All mail sent by you as account B will appear as sent 'to:me' in your Sent Mail box. When you choose to use the SMTP server for the other adress and do not check the 'Treat as alias' box, a bug in gmail occurs. You should not use "Treat as alias" if the other address represents another person (such as your boss) or a mailing list. You should use "Treat as alias" if the other address represents your own personal identity. "Reply from the same address the message was sent to"). It will also not affect specific searches for the other address, or your default reply address (e.g. "Treat as alias" does not affect whether your other address shows in the headers that feature is controlled by your choice to use an SMTP server for the other address. So if you send a message to address B, then Gmail will put it in the inbox if B is treated as an alias, but will not put it in the inbox if B is not treated as an alias. For example, if you send a message to "me," Gmail will put the message into your inbox.
![add alias to gmail account settings add alias to gmail account settings](https://support.cloudhq.net/wp-content/uploads/2016/12/Presentation1-2.png)
Before this feature was added, all "send mail as" addresses were treated as aliases, or in other words, treated as "me." If you untick "Treat as alias," then it won't.
![add alias to gmail account settings add alias to gmail account settings](https://e26mhwspmro.exactdn.com/wp-content/uploads/2016/10/sendmailsmtp.jpg)

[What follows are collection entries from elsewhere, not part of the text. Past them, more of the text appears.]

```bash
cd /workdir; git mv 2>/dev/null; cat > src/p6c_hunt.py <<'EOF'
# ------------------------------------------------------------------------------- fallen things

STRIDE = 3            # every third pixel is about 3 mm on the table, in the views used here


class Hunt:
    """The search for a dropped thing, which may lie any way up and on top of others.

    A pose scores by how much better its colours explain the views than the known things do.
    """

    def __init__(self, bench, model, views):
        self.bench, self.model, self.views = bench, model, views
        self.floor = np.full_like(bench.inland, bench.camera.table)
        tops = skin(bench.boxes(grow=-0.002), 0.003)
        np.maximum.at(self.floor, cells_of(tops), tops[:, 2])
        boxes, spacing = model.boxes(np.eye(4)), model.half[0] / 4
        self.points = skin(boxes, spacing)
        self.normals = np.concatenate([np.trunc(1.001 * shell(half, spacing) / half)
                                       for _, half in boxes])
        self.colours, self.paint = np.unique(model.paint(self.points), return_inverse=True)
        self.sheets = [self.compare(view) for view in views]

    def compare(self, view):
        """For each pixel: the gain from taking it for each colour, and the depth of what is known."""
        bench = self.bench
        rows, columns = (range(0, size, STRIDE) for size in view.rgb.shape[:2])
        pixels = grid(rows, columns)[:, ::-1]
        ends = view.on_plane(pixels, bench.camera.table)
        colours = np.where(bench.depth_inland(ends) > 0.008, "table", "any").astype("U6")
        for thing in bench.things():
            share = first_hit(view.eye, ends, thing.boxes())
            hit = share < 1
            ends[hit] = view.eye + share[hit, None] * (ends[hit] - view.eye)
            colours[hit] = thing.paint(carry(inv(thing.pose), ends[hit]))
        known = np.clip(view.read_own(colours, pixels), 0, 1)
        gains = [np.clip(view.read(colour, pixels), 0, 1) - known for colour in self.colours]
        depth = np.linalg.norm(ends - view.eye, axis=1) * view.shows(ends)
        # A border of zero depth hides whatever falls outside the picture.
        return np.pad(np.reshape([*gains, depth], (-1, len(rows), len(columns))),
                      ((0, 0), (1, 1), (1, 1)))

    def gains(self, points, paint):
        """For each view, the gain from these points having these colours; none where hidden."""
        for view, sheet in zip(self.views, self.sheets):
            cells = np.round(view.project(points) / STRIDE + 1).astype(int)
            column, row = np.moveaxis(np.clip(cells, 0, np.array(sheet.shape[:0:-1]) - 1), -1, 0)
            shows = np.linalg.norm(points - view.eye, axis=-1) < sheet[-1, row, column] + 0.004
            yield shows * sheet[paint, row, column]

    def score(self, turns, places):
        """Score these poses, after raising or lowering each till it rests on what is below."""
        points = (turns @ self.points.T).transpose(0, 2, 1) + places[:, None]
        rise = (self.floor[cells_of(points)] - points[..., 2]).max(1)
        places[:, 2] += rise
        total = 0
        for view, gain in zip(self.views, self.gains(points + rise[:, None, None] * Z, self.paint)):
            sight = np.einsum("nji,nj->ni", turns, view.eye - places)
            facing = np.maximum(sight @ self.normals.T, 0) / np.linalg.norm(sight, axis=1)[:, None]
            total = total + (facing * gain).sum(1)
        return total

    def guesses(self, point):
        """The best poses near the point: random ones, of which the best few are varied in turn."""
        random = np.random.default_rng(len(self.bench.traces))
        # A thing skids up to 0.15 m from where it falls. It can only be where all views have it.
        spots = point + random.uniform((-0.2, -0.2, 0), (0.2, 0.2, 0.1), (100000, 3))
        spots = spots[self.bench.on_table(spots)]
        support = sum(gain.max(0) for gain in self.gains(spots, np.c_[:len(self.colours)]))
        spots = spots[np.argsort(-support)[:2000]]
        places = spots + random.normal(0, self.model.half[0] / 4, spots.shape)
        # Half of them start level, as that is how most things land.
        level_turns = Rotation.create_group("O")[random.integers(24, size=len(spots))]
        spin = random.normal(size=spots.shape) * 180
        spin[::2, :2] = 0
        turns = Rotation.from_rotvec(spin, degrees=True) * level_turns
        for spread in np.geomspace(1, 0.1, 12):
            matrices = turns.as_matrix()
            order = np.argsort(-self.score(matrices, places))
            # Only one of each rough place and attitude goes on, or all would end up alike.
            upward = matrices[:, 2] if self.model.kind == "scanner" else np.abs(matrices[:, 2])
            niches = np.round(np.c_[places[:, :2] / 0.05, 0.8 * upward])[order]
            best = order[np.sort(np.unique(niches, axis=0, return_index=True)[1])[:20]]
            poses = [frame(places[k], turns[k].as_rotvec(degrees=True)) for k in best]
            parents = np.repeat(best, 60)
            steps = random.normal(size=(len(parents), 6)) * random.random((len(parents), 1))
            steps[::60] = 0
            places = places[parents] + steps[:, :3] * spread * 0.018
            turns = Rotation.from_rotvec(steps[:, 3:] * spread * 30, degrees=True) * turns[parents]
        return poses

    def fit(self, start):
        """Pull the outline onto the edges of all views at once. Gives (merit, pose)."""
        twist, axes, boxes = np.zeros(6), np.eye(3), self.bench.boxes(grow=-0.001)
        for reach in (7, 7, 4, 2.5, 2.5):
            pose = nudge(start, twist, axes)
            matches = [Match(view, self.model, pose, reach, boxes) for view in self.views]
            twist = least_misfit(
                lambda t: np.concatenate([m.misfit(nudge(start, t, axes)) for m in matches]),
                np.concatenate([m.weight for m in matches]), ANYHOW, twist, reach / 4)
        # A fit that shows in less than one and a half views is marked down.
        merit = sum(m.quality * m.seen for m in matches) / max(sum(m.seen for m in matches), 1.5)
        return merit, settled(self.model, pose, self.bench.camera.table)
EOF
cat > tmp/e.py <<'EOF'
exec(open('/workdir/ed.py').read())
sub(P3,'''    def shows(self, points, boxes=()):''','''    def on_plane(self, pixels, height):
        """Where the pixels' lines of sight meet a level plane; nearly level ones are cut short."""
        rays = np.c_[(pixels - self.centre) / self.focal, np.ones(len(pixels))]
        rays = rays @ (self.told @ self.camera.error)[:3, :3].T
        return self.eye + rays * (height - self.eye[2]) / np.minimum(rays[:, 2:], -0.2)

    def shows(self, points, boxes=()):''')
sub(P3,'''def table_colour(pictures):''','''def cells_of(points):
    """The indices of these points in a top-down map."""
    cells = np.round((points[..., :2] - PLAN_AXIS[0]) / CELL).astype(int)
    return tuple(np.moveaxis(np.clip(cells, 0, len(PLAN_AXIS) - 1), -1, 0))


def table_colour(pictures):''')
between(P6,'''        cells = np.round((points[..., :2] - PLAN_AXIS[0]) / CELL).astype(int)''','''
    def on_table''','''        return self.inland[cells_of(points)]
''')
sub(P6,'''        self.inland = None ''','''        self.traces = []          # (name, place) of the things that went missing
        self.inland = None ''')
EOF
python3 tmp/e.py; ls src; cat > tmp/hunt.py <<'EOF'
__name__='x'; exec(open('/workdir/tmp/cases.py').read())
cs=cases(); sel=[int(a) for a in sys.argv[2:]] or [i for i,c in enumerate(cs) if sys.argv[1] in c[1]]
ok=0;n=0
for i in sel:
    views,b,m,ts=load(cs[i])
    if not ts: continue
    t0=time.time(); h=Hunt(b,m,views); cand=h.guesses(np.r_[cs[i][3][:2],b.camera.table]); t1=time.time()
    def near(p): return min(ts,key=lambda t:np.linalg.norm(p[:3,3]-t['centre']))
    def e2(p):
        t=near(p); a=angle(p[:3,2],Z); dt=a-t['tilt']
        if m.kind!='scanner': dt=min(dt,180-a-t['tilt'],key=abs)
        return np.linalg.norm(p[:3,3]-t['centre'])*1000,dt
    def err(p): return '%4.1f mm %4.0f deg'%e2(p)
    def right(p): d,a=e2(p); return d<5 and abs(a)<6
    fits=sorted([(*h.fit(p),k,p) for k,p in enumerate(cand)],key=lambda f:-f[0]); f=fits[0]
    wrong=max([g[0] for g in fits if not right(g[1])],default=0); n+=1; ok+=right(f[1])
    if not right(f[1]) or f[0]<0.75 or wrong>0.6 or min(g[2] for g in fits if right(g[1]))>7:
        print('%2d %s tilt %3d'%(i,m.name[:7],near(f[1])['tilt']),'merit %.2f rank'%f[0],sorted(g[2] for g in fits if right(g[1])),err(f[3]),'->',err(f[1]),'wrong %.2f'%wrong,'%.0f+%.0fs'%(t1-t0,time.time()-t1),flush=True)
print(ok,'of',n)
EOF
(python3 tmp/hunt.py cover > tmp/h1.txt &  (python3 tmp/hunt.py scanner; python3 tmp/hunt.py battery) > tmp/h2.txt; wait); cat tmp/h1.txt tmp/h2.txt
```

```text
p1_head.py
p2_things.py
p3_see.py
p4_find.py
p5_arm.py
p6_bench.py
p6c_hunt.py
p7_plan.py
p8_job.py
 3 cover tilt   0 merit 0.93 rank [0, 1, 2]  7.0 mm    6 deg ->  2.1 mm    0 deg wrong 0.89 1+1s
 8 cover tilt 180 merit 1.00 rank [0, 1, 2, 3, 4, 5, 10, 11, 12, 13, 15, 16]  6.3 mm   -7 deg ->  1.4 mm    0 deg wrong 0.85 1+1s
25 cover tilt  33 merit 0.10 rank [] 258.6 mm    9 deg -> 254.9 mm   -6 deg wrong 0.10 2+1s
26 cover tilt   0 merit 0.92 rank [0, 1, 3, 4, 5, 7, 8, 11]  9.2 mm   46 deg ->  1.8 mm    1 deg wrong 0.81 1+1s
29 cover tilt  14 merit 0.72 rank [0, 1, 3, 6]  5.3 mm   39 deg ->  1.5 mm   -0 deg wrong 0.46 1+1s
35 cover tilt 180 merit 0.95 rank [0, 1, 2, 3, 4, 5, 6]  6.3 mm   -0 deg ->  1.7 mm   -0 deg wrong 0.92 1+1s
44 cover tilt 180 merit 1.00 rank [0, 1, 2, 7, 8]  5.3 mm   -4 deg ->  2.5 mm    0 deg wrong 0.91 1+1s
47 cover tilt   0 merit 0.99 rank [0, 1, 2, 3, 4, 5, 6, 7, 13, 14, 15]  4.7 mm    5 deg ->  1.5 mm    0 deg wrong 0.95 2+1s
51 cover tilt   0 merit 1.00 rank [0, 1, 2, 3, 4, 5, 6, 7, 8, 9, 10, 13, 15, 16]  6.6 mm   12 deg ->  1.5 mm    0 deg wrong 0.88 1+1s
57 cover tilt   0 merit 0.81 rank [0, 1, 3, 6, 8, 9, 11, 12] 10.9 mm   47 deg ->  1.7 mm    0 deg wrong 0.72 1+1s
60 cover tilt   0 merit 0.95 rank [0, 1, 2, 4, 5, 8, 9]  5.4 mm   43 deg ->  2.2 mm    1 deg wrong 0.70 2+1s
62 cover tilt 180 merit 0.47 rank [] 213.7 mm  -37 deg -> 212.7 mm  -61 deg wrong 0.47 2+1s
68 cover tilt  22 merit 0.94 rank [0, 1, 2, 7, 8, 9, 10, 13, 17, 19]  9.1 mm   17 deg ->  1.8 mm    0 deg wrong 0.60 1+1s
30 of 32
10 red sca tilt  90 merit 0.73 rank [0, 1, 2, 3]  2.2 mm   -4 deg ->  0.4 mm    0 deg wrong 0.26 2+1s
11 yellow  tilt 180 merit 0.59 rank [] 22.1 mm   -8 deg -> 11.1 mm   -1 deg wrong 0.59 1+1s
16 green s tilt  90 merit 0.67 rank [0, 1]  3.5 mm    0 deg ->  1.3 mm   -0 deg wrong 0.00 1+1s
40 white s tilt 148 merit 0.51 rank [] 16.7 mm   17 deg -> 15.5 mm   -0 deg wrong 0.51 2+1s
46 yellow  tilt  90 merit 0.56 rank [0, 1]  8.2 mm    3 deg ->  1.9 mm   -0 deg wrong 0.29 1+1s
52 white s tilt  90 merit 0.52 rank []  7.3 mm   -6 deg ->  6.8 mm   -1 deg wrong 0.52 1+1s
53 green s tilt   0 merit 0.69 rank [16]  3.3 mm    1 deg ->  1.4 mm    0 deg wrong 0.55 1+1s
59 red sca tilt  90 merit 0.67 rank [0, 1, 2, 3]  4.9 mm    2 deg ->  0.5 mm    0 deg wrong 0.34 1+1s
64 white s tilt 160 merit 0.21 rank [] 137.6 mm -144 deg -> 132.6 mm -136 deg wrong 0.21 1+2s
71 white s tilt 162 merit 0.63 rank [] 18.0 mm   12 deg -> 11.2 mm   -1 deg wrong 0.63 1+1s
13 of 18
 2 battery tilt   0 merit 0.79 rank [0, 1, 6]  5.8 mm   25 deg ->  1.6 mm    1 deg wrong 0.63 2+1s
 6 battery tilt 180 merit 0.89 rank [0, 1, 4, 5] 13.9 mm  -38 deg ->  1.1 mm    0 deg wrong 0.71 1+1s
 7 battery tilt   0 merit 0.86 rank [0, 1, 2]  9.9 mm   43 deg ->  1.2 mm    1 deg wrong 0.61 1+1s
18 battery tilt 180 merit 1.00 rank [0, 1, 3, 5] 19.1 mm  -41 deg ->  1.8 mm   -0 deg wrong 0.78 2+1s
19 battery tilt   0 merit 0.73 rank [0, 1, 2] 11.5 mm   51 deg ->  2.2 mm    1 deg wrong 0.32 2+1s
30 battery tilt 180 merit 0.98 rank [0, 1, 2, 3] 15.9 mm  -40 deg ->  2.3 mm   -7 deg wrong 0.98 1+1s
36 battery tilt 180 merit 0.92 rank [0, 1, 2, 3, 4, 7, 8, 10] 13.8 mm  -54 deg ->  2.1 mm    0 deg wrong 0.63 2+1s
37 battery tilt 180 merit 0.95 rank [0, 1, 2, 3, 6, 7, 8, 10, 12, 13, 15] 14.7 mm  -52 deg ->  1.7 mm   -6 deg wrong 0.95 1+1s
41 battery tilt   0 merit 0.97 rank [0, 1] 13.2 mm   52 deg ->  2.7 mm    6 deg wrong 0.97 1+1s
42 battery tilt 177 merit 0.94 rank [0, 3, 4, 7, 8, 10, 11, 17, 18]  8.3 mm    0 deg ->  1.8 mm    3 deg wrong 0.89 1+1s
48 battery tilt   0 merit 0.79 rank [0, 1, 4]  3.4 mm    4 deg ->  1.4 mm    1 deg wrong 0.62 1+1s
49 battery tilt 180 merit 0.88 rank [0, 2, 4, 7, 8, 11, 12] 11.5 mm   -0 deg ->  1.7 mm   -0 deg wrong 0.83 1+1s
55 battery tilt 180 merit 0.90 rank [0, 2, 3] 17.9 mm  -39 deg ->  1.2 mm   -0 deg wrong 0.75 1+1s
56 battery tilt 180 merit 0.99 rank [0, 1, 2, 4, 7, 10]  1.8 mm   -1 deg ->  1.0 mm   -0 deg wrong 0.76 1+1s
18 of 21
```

If you choose "Treat as alias," Gmail will treat the other address as "me" in addition to your main Gmail address. Gmail has a notion of "me" as a sender and recipient, which is why searching your mail "from:me" works. When I get an email sent to account B, and I press reply, the "from address" is automatically populated with account B.
#Add alias to gmail account settings full
When sending a message from account B via A, does any reference to account A exist in the email headers or full text?.Can I still use from:B in order to filter outgoing messages from B?.How does the setting affect (or not affect) any of the following? Before this feature existed, were accounts treated the same as today's accounts with the "aliases" feature checked or not checked?įor the following examples, assume account A is my normal Gmail account, and account B is another Gmail account I'm using via account A.What other side effects does this feature have?.
![add alias to gmail account settings add alias to gmail account settings](https://blog.mailtag.io/wp-content/uploads/2020/05/Merge-Gmail.jpg)
The only documentation I found about the feature is this page, but after reading it, I'm still confused as to what the feature does. When you set up a new account on Gmail to be able to send messages from that account, one of the options to choose from is Treat as an alias.